Power generation from biomass is mentioned as a means to make our society more sustainable as it decreases greenhouse gas emissions of fossil origin and reduces the dependency on finite energy carriers, such as coal, oil and natural gas. When assessing the sustainability of power generation from biomass, it is important to consider the supply chain of the used biofuel by conducting a life cycle assessment of the system. Besides regular sustainability assessments, such as the calculation of the environmental sustainability, attention should be paid to exergy losses, i.e. the loss of ‘energy quality’, caused by the system as a whole, because every process and activity is accompanied with the loss of exergy and because the amount of exergy on earth can only be replenished by capturing new exergy from solar and tidal energy. This research compares the use of livestock manure and verge grass for power generation by assessing the systems from an environmental as well as an exergetic life cycle point of view.
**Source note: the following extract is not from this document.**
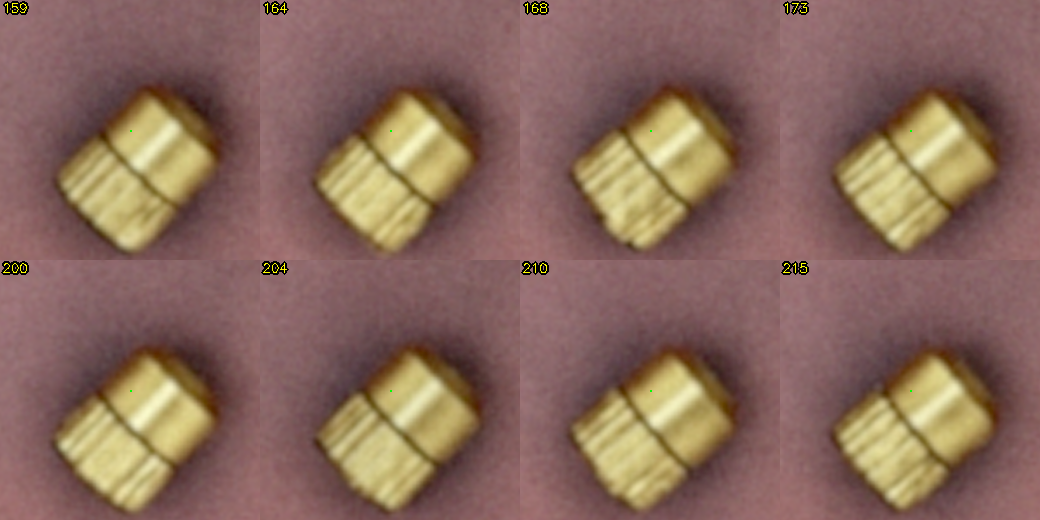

The assessed systems are the following: combustion of bioethanol from the fermentation of verge grass, combustion of substitute natural gas from anaerobic digestion of cow and pig manure and combustion of substitute natural gas from supercritical water gasification of cow and pig manure. The environmental sustainability is assessed by calculating ReCiPe endpoint indicators and the exergetic sustainability is assessed by applying the relatively new Total Cumulative Exergy Loss (TCExL) method. The TCExL method considers all exergy losses caused by a technological system during its life cycle, i.e. the internal exergy loss caused by the conversion of materials and energy, the abatement of emissions and the exergy loss related to land use. In addition to comparing the three systems as well as both assessment methods, the influence of taking into account the system’s by-products as ‘avoided products’ and via ‘allocation’ on the assessment results is investigated. The bioethanol system appears more sustainable from an environmental sustainability point of view, while the bioethanol and supercritical water gasification systems are preferred from an exergetic sustainability point of view. The indicator of the environmental sustainability assessment is highly influenced by the way of taking into account by-products, while the exergetic sustainability indicator is not.

Suggested Citation

  • Stougie, Lydia & Tsalidis, Georgios A. & van der Kooi, Hedzer J. & Korevaar, Gijsbert, 2018. "Environmental and exergetic sustainability assessment of power generation from biomass," Renewable Energy, Elsevier, vol. 128(PB), pages 520-528.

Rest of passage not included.